Q4: During a rebase conflict, what does "ours" refer to?
Answer
During a rebase, "ours" refers to the base branch (e.g., main) — the branch you're rebasing onto. This is the opposite of merge, where "ours" is the branch you're currently on. The swap happens because rebase first resets to the base branch, then replays your commits as "theirs."
Q5: You're working on feature-x and need to incorporate the latest changes from main. Write the commands for both the merge approach and the rebase approach.
Answer
Merge approach:
git switch feature-xgit merge main
Rebase approach:
git switch feature-xgit rebase main# (then, if previously pushed:)git push --force-with-lease
Q6: What does git rebase --abort do? When would you use it?
Answer
git rebase --abort cancels the in-progress rebase and restores your branch to exactly the state it was in before the rebase started. You use it when you encounter unexpected conflicts and want to start over, or when you realize you're rebasing the wrong branch.
Q7: Why is git pull --rebase generally preferred over git pull (with merge)?
Answer
git pull --rebase replays your local commits on top of the remote changes, creating a clean linear history. Plain git pull creates a merge commit every time local and remote have diverged, cluttering the log with unnecessary merge commits that have no semantic meaning (they just record a sync point).
Q8: You rebase your feature branch and now git push is rejected. Why? What should you do?
Answer
git push is rejected because rebase rewrote history — the local commits have different SHAs than the ones on the remote. Git sees this as a non-fast-forward push and refuses it to protect you from losing work. You should use git push --force-with-lease, which is safe because it verifies no one else pushed to your branch since your last fetch.
Q9: True or false: a rebase can produce more conflict resolution steps than a merge for the same set of changes.
Answer
True. A merge combines all divergent changes into a single resolution step. A rebase replays commits one at a time, and each commit can produce its own conflict. If you have 5 commits on your branch, you might have to resolve conflicts 5 separate times. However, each individual resolution is typically smaller and easier to reason about.
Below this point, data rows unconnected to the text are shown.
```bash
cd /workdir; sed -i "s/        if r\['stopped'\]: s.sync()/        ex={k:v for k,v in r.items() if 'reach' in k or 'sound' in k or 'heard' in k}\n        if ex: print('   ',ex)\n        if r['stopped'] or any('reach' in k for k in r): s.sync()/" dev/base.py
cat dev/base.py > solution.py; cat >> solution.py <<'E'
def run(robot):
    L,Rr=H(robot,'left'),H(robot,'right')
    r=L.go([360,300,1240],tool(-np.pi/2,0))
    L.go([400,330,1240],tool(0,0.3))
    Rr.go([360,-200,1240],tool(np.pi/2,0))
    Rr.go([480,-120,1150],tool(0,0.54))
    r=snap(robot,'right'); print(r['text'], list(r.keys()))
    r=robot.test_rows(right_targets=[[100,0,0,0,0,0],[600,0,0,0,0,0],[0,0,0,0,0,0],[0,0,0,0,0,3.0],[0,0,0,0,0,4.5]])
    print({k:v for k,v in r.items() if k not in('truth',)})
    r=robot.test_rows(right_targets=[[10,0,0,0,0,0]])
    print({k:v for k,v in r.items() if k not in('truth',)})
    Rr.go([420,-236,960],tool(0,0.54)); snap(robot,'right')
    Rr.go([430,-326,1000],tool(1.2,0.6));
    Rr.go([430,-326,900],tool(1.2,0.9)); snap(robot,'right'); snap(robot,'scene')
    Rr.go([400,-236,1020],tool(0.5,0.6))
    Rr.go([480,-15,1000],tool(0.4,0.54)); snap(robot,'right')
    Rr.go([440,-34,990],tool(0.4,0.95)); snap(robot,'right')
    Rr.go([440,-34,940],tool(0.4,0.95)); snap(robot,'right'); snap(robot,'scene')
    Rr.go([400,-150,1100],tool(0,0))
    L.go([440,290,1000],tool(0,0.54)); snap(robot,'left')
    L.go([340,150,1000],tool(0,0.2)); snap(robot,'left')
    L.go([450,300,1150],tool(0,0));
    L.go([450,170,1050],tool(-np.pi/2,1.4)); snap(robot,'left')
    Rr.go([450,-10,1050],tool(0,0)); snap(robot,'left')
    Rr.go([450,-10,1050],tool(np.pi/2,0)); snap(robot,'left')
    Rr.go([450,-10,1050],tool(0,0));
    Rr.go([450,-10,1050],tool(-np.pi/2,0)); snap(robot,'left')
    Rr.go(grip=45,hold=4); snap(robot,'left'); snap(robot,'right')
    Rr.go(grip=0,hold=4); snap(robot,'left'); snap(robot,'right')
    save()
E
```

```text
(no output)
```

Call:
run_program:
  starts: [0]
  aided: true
Q10: Explain the recommended workflow: "rebase while developing, merge when done."
Answer
While you're actively working on a feature branch, regularly rebase it onto main to stay up to date. This keeps your branch clean and minimizes conflict size. When your feature is complete and the PR is approved, merge it into main with --no-ff. The final merge commit serves as a marker in history showing when the feature was integrated, while the individual commits within the branch tell the story of how it was built.